Developed by Mistwalker and released in 2021, we have Fatasian, the “Diorama Adventure RPG.” I’m somewhat familiar with their work, namely, the EXTREMELY underrated- The Last Story. A game so intrinsically British that you may mistake it for Xenoblade’s long-lost relative. While I never played Fantasian, since I’m poor and don’t own any Apple products, I cannot begin discussing it without mentioning the man behind it—the father of Final Fantasy himself, Hironobu Sakaguchi. The legend whose work helped bring so many of those classic computer-generated backgrounds to life and Fantasian isn’t anything like his previous outings. Instead of computerized images or grandiose drawings, it presents its world using 3D-scanned dioramas. The results speak for themselves:






Credit@ RPGFan – Mistwalker
Everything looks and feels solid. Like you can touch and feel it… because you can. Its mere existence challenges what 3D graphics could be. Each location has what I can assume to be hours of blood, sweat, and personality within each of their carefully crafted and placed props. Of course, since the environments are fully 3D, they technically don’t fall under the definition of pre-rendered, which solely uses 2D imagery. It’s cheating, in a sense, and it achieves it with the camera. Fantasian’s camera recreates the perspective of those classic RPGs we all know and love while dynamically shifting to reveal every detail of the set. The old and the new come together, and because of this, a level of seamlessness can be felt while playing.
The world shifts, and ebbs with your movements, and the loading screens take you from one diorama to the next. Exploring them is like moving imaginary toys across a world you tower over, akin to a DM. In some ways, it is similar to an AR game, where digital assets are layered atop the real world—in this case, miniature sets. Over 150 dioramas were made, and in a comment made to IGN, Sakaguchi described the process as thus:
“Once you lock that design in, you create this, there is no ‘hey let’s move this path over this way’ or ‘hey let’s add some more trees over here…We have to spend extra time in the concepting phase. You’re really kind of committed to that environment, and it shifts the kind of workflow, in a way.”

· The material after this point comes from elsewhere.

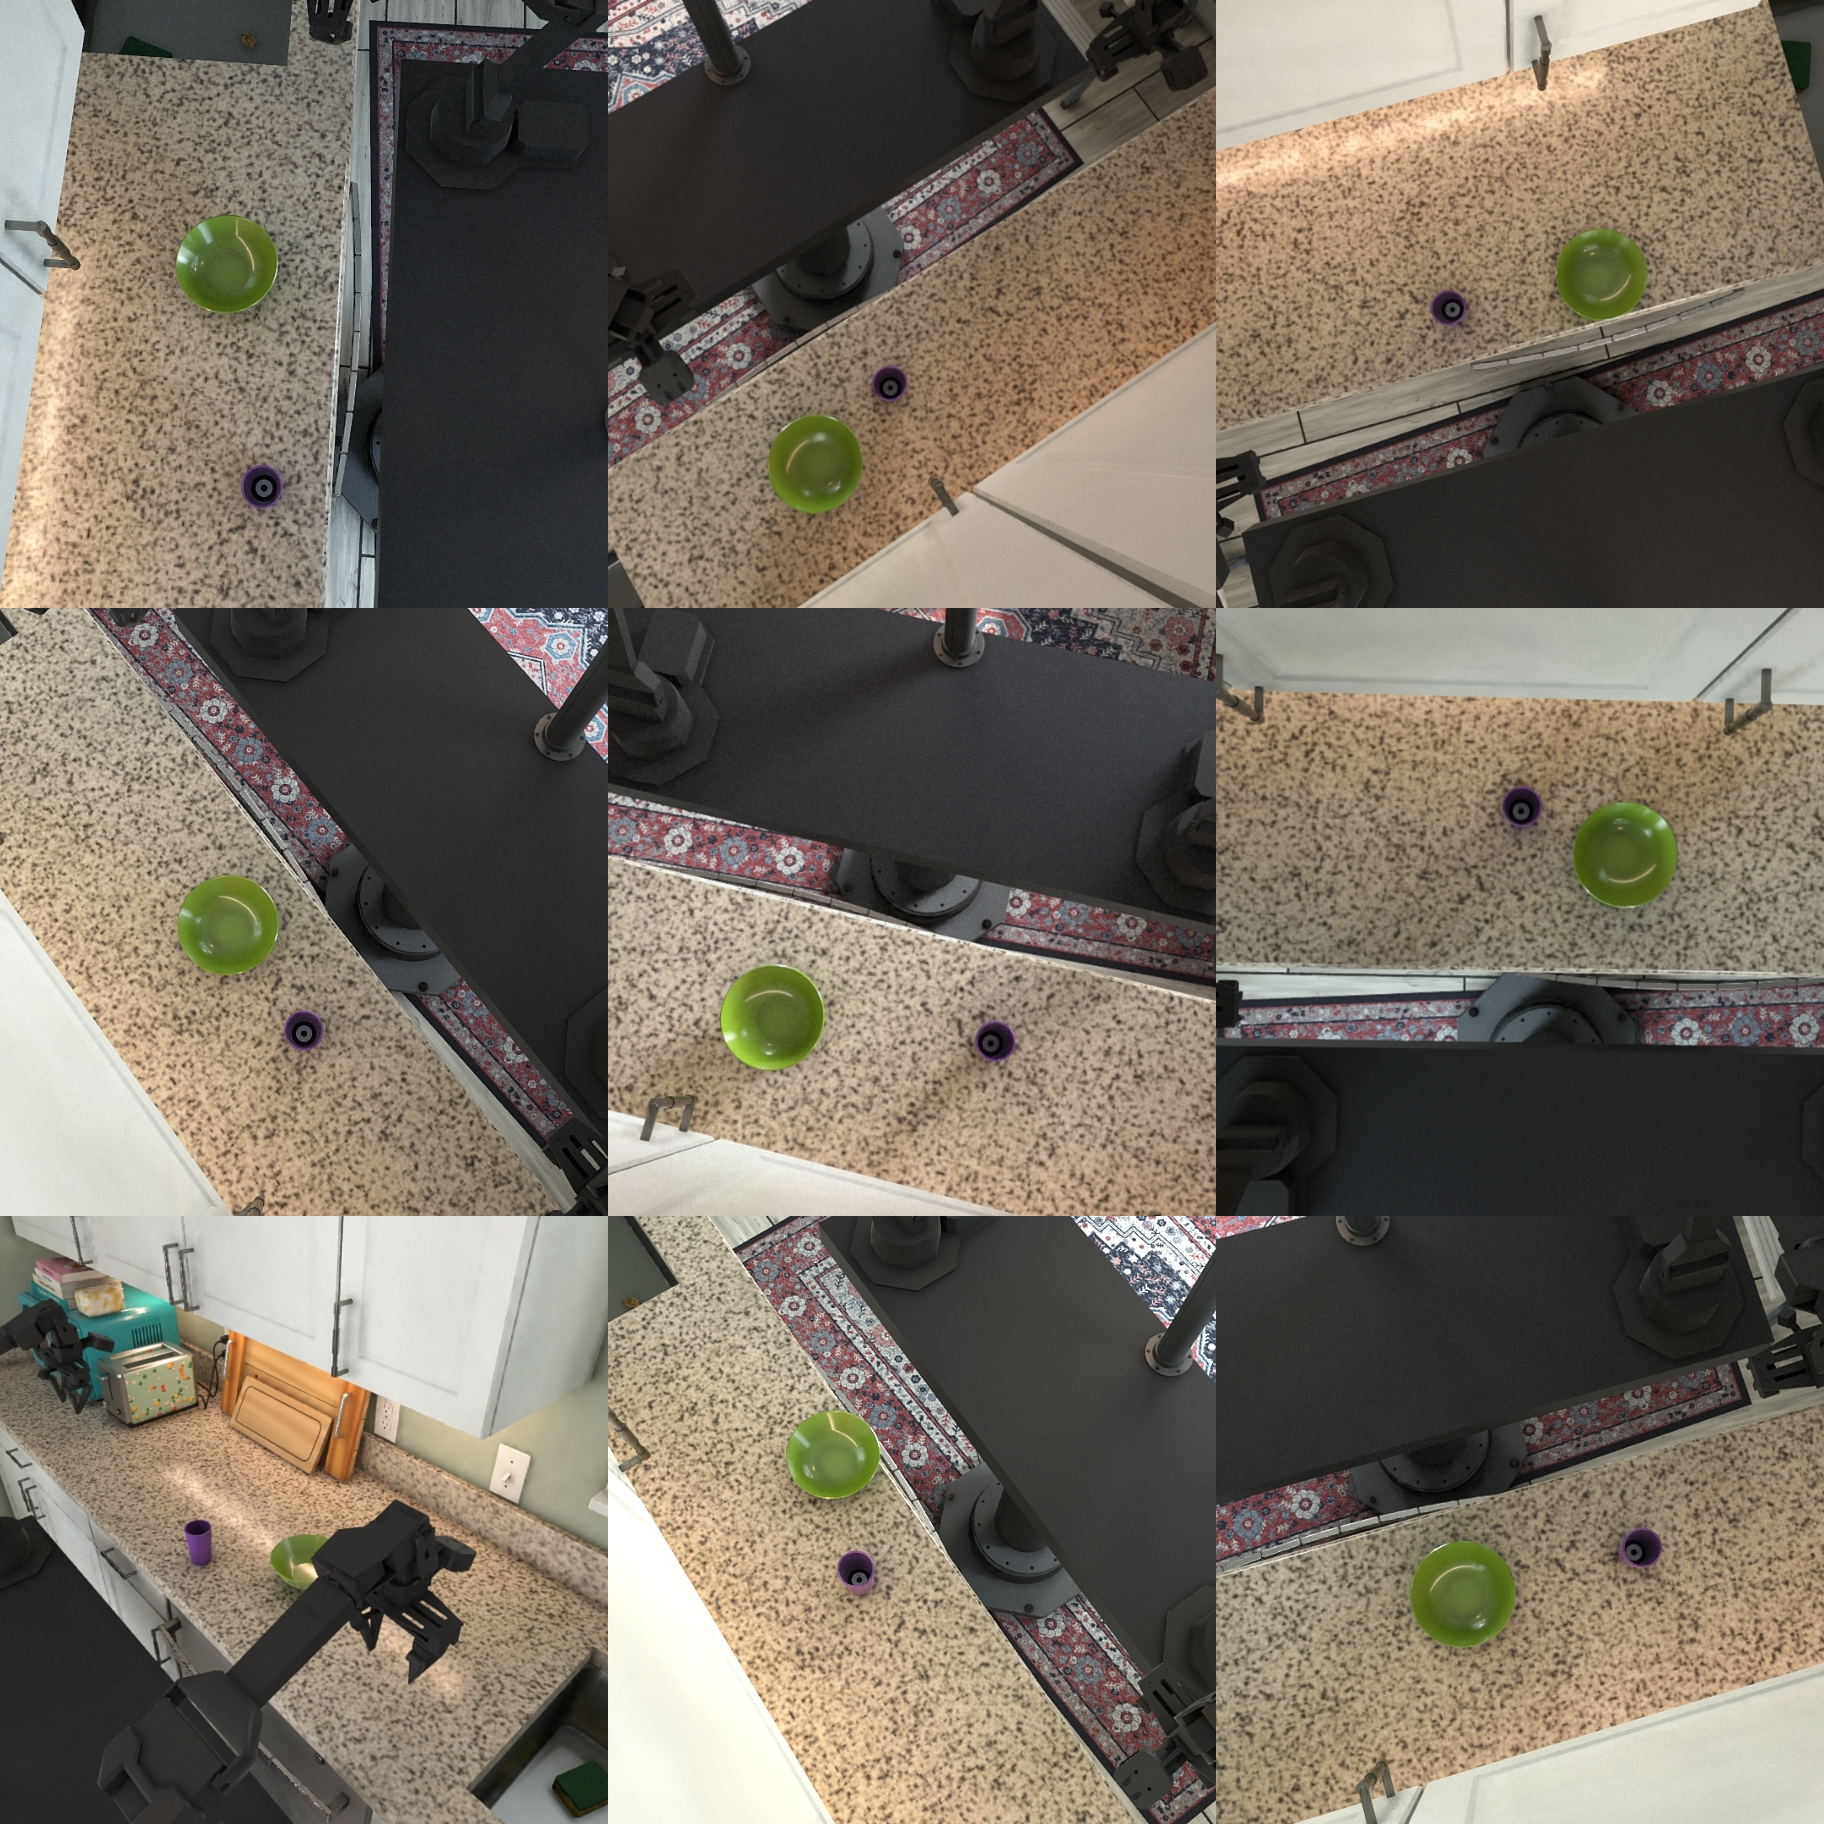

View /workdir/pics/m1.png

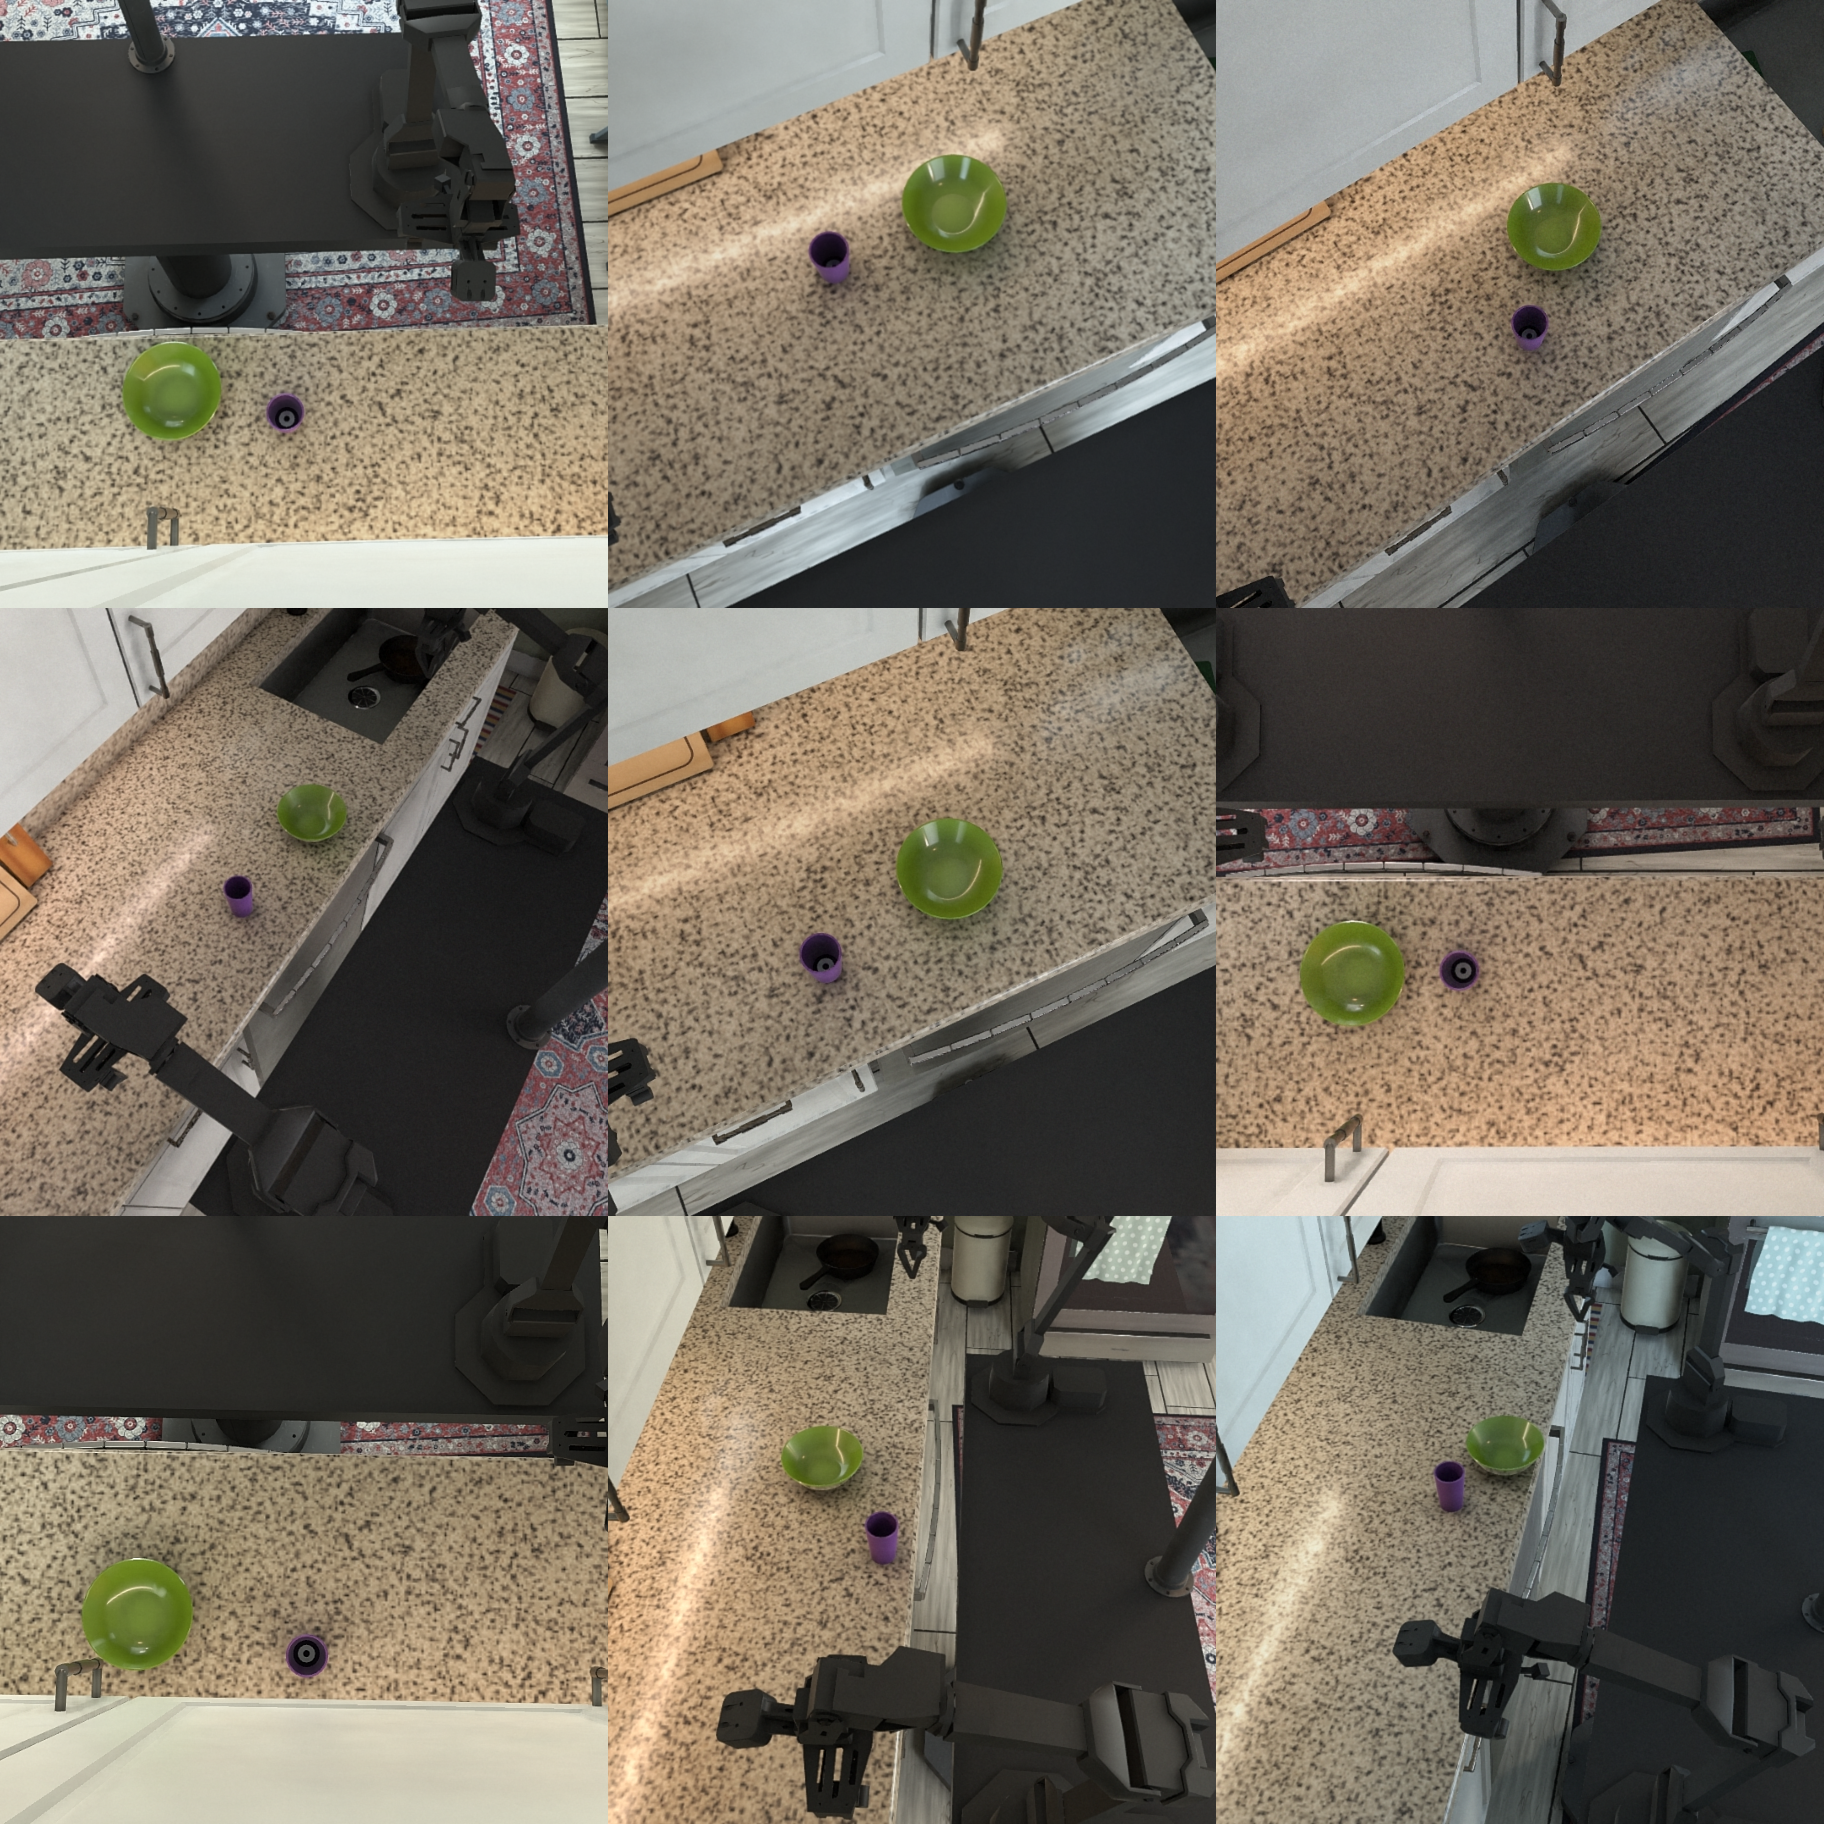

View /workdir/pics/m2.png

Sakaguchi 2021, Final Fantasy Creator Talks About His Latest RPG Fantasian and the Diorama World in Which it Inhabits
Clearly, this design process is only for those with a true passion for their craft. I boldly claim that there is no passion like a game developer’s. How they play around with technology in ways nobody could have thought of. How they can make art with the most technologically primitive software and hardware. It’s unmatched, especially with the following detail I will share. If you, dear reader, head to Mistwalker’s website, you’ll find one particular bit of behind-the-scenes footage of an actual explosion destroying a sculpture:

Credit@ Mistwalker
This detail is important to me because visual, practical effects are an unseen rarity in video games. Sakaguchi himself calls it “a game that shouldn’t exist.” And yet, here it is, a one-of-a-kind game between reality and the digital world. Accompanied by the legendary musical talents of Nobuo Uematsu, it brandishes the memory of the old Final Fantasy games while having its own identity. It’s not entirely virtual or real. Strange and experimental, as any work of art should be. There will probably never be another game like it, but after seeing it, I hope it happens again. Heck, when the game’s all done and published, throw down the dice and create a DND campaign!